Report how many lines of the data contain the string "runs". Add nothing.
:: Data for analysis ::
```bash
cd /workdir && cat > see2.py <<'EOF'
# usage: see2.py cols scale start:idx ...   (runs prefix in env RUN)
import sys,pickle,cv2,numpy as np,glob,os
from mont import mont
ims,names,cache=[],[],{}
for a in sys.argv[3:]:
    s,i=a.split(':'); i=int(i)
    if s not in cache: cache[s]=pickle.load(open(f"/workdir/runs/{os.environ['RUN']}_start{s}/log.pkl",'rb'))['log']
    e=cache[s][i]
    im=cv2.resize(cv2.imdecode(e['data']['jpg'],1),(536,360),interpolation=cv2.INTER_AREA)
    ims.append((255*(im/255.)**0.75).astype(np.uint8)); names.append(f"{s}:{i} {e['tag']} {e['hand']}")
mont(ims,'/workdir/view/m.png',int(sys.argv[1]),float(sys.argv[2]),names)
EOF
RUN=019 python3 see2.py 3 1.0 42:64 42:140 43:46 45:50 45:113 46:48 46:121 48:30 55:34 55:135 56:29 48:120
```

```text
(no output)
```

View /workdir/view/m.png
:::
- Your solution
2